RDC: la Monusco a assisté les FARDC pour protéger Goma, affirme le ministre de la Défense

Vice-premier ministre de la défense et des anciens combattants, Alexandre Luba Ntambo le25/03/2012 au centre supérieur militaire(CSM) à Kinshasa à l’occasion du deuxième séminaire sur la réforme de l’armée. Radio Okapi/ Ph. John Bompengo

Le vice-Premier ministre et ministre de la Défense, Alexandre Luba Thambo, reconnait que la Monusco est intervenue sur le terrain des affrontements entre les Forces armées de la RDC et les rebelles du M23 autour de Goma mais dans les limites de sa mission. Il s’exprimait au sénat, lundi 3 décembre, où il répondait à une question orale avec débat sur la guerre au Nord Kivu.

«Je ne vais pas défendre la Monusco mais je vais rappeler qu’elle opère, selon charte des Nations unies sur le chapitre VI qui l’appelle à maintenir la paix et non sur le chapitre VII qui lui demande d’imposer la paix. A ce moment là, la manière d’agir est beaucoup plus compliquée. Dans les opérations que nous avons eues, nous avons bénéficié de l’assistance de la Monusco dans le volet où chaque fois la population civile était concernée», a affirmé Alexandre Luba Thambo.

Le vice-Premier ministre et ministre de la Défense a indiqué que la mission onusienne est limitée dans les politiques d’engagement de ses forces sur le terrain de conflit. Il a tenu à apporter cette information, selon lui, pour ne pas préjudicier les relations entre le gouvernement congolais et la Monusco.

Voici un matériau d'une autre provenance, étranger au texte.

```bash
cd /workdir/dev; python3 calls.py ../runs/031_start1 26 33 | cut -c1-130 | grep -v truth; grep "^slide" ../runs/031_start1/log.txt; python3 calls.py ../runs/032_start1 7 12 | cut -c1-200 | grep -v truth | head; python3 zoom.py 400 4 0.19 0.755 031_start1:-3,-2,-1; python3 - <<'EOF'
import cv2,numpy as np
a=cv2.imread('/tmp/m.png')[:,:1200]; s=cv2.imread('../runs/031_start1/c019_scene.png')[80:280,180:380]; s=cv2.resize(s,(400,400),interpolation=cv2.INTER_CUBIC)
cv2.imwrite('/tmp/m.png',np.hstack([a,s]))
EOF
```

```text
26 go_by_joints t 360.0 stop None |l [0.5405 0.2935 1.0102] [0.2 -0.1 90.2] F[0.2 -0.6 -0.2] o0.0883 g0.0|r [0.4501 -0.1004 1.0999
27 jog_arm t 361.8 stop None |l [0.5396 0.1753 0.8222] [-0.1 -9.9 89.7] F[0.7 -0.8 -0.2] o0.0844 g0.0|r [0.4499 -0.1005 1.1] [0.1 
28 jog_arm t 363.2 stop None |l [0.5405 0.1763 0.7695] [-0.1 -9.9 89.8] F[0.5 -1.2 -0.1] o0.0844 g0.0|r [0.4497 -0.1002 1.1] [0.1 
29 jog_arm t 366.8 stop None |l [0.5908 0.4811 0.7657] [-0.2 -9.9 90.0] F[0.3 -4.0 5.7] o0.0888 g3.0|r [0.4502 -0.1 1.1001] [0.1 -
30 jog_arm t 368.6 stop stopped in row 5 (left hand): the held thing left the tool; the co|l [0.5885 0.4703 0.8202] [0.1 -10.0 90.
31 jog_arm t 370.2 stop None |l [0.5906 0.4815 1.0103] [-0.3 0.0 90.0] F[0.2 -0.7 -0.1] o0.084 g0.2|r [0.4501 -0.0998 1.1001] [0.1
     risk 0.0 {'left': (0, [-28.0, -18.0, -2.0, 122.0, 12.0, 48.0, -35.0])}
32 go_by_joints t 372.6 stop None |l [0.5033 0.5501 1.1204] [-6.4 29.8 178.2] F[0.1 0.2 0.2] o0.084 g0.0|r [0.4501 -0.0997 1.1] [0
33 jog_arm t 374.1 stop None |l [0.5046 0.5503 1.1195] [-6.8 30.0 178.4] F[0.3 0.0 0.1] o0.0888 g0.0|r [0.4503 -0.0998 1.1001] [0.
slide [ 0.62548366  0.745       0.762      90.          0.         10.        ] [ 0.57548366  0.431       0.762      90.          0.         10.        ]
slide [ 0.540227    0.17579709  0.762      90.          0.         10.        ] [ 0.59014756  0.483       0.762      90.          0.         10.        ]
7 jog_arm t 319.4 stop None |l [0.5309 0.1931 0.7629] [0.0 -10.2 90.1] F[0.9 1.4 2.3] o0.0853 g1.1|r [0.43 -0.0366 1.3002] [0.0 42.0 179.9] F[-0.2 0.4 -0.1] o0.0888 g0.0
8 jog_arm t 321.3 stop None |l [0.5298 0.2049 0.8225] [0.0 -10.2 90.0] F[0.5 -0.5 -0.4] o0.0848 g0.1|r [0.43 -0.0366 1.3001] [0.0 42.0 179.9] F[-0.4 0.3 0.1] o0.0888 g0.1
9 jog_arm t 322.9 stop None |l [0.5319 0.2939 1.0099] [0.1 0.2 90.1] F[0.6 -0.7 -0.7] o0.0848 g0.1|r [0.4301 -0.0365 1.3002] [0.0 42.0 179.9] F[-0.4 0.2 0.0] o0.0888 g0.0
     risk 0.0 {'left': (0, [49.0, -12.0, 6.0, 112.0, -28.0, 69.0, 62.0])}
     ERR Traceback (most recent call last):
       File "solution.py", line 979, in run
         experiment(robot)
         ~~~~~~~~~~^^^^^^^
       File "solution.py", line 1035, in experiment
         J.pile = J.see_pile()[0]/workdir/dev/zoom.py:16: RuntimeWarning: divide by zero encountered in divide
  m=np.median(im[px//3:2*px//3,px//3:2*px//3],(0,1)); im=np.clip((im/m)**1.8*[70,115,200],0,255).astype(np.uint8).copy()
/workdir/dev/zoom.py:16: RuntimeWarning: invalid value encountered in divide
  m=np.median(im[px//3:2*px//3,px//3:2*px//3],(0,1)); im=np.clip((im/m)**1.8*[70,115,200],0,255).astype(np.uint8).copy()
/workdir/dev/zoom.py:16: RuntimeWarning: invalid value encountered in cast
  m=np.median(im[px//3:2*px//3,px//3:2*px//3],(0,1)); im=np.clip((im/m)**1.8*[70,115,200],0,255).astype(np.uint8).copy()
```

Des voix s’étaient élevées après la prise de la ville de Goma par le M23 pour accuser la Monusco de passivité. Le porte-parole de la Monusco, Madnodge Mounoubai avait alors expliqué que les casques bleus n’étaient pas restés inactifs face à l’avancée des rebelles.

«Le verrou de protection de Goma était mis en place avec les FARDC. Et la Monusco a mis ses moyens célestes et terrestres à la disposition de l’armée congolaise dans ses actions. Et aujourd’hui, si vous constatez, les FARDC ne sont plus à Goma et nous ne pouvons pas soutenir des gens qui n’y sont plus », avait déclaré Madnodge Mounoubai.

« La Monusco ne prétend pas soutenir le gouvernement congolais mais elle supporte le gouvernement congolais », avait indiqué Madnodje Mounoubai.

Le sénateur She Okitundu, auteur de la question orale, a estimé nécessaire que le mandat de la Monusco soit requalifié en RDC. Selon lui, la mission onusienne n’a pas réussi à protéger la population civile comme le lui recommande le mandat que lui a confié le conseil de sécurité.

«Depuis l’entrée du M23 dans Goma, vous avez vu le déplacement des populations qui meurent de faim. Le gouvernement de la République étant incapable de protéger la population, la Monusco devait entrer en action pour la protéger », a estimé Shé Okitundu.

Le sénateur a également accusé les rebelles du M23 de plusieurs exactions à Goma dont des exécutions sommaires, des violations sexuelles, des recrutements d’enfants et attaques contre le personnel de la Monusco.